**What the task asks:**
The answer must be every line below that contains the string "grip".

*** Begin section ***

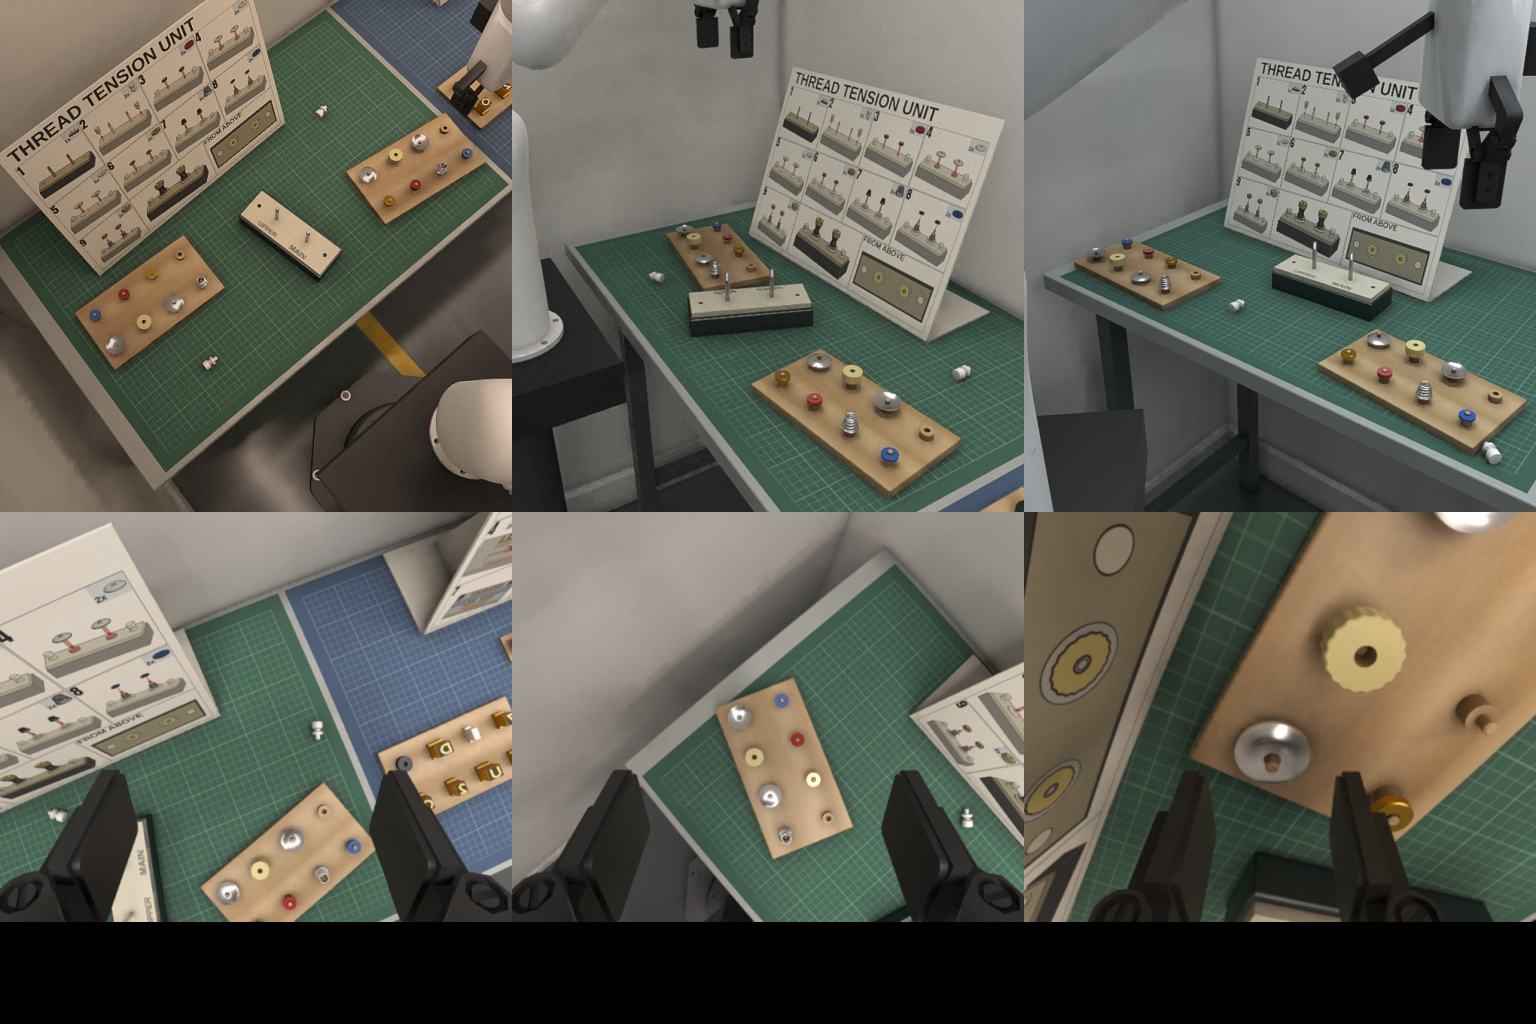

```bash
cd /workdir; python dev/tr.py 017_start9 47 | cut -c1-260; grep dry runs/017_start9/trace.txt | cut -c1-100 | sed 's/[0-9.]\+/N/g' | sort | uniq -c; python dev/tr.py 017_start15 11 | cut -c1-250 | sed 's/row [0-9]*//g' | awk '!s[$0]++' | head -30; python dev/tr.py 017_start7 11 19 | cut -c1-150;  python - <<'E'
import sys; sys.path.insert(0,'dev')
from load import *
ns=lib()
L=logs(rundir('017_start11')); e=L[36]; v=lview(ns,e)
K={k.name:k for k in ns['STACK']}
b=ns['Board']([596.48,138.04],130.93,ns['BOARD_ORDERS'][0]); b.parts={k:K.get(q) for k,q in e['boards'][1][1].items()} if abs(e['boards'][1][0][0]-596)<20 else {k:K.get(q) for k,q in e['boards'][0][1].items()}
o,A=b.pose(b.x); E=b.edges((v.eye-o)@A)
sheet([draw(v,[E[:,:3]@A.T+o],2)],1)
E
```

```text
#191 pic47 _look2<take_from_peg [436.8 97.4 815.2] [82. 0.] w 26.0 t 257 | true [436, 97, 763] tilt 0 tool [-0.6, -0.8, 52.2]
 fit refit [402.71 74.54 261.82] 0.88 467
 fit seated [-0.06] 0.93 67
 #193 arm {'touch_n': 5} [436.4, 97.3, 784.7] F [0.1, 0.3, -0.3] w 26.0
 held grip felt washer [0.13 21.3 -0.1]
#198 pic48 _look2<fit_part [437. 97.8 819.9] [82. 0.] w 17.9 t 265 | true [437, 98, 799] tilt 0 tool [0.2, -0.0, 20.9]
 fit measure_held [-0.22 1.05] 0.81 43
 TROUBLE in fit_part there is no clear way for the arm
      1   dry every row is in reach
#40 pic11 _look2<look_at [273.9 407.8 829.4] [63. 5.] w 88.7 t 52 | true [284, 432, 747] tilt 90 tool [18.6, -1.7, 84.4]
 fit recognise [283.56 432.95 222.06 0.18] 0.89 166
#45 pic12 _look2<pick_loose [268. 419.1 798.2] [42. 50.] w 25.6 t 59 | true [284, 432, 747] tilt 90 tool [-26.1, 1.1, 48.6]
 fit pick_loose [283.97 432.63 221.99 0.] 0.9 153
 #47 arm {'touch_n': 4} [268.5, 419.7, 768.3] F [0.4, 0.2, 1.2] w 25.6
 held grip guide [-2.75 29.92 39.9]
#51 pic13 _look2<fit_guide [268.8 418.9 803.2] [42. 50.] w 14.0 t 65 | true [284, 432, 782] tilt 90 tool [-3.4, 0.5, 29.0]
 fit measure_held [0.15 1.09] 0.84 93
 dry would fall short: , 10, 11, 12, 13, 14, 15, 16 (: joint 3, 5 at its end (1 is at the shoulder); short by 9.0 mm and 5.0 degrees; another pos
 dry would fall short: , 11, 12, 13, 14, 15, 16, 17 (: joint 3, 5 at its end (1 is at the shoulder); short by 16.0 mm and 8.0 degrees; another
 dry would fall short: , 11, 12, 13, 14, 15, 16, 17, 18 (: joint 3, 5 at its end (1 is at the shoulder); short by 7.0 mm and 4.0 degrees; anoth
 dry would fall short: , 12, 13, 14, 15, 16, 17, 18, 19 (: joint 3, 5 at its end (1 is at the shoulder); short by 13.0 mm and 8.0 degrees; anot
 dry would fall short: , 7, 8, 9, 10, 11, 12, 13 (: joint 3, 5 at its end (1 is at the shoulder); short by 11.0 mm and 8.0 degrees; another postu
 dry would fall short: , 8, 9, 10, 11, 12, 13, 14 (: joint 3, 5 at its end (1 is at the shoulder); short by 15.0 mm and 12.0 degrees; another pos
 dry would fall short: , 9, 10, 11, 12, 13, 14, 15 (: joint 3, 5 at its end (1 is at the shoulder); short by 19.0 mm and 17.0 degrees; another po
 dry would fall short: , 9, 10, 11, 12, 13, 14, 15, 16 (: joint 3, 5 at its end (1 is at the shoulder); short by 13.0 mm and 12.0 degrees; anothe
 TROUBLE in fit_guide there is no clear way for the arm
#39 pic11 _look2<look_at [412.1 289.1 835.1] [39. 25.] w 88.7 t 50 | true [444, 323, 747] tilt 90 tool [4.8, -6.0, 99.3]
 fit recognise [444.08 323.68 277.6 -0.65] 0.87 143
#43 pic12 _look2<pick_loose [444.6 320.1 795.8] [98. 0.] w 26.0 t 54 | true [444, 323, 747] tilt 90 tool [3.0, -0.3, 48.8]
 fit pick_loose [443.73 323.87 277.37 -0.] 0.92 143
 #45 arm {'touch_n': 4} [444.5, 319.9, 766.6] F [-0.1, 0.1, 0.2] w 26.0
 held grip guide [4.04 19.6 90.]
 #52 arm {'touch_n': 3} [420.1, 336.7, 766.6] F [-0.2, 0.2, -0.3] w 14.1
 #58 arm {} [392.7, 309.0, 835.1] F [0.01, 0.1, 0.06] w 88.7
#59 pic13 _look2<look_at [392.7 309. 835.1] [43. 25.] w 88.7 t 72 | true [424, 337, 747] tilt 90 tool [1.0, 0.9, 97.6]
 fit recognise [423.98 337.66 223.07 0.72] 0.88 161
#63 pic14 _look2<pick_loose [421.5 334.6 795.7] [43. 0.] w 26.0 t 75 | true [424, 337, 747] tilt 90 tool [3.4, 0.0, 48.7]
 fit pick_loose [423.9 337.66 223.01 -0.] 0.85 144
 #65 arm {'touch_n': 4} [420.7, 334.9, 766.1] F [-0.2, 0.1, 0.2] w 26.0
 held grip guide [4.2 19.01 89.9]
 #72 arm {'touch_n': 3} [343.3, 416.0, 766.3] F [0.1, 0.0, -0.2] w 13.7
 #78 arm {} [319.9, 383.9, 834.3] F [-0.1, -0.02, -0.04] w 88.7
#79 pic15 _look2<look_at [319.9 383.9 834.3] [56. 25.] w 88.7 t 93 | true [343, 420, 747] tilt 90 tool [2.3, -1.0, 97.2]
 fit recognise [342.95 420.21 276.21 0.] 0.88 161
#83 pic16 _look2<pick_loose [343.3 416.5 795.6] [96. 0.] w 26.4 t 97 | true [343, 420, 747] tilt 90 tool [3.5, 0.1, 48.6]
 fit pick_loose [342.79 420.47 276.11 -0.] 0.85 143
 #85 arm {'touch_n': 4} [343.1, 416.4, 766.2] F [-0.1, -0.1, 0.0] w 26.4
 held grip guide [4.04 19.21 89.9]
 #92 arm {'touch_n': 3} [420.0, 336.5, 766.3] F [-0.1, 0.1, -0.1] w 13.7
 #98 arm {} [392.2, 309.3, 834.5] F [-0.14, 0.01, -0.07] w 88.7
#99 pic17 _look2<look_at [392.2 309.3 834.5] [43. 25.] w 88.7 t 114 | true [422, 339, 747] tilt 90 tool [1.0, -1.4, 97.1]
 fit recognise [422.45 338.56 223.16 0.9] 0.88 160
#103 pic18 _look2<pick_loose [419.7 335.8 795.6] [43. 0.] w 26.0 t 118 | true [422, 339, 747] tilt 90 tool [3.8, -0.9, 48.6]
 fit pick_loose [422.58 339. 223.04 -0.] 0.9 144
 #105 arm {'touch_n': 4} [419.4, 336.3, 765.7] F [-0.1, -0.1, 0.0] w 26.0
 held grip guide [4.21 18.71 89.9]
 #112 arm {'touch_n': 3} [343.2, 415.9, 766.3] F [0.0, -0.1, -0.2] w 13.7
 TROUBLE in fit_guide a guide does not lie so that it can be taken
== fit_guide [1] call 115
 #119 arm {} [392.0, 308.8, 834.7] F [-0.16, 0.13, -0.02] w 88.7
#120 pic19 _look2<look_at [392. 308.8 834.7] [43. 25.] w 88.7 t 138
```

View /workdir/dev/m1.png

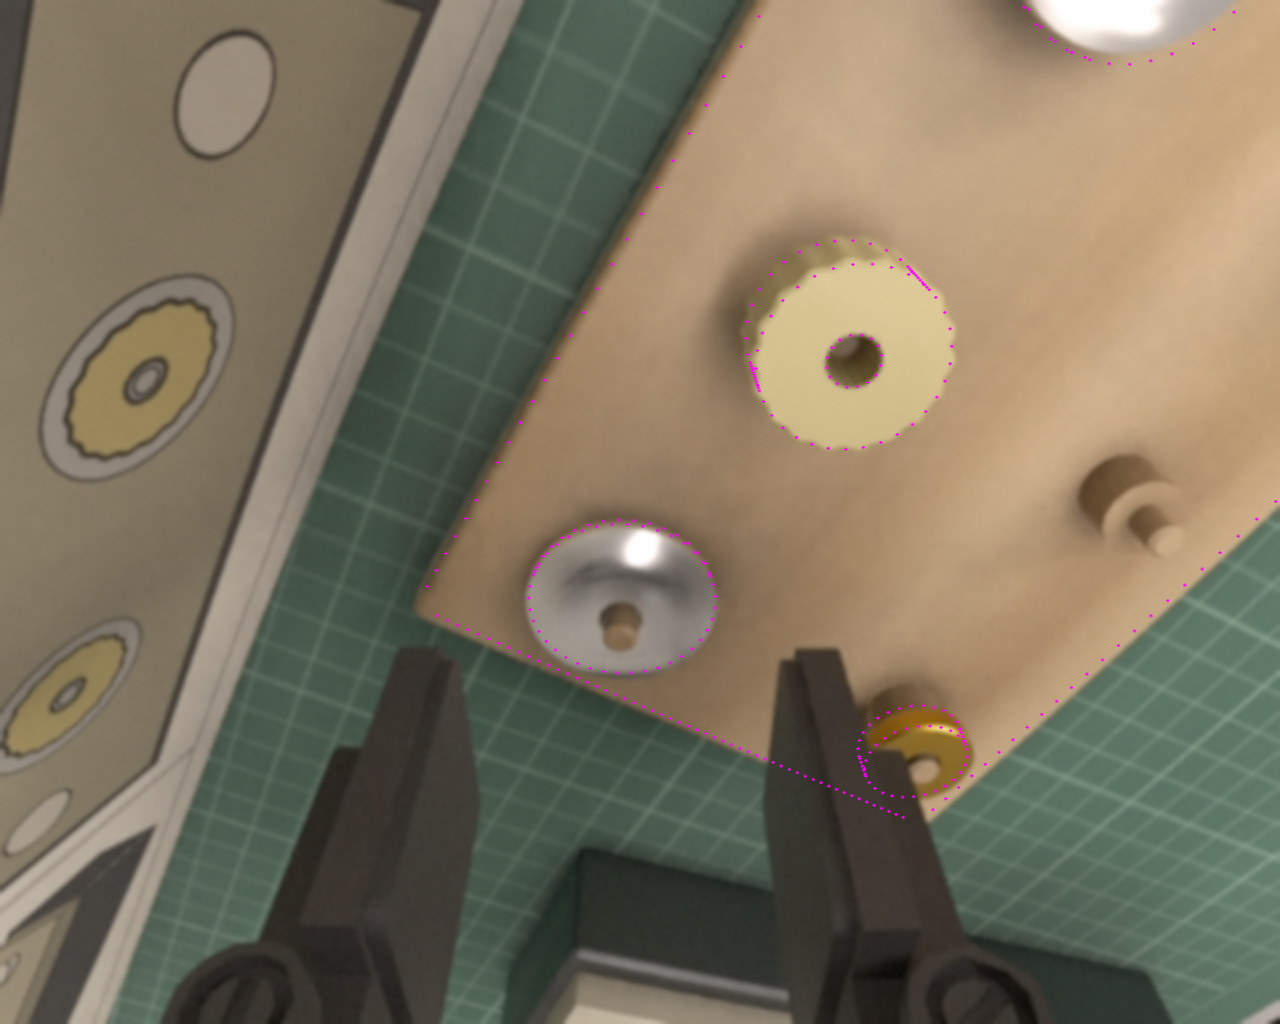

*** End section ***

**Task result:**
 held grip felt washer [0.13 21.3 -0.1]
 held grip guide [-2.75 29.92 39.9]
 held grip guide [4.04 19.6 90.]
 held grip guide [4.2 19.01 89.9]
 held grip guide [4.04 19.21 89.9]
 held grip guide [4.21 18.71 89.9]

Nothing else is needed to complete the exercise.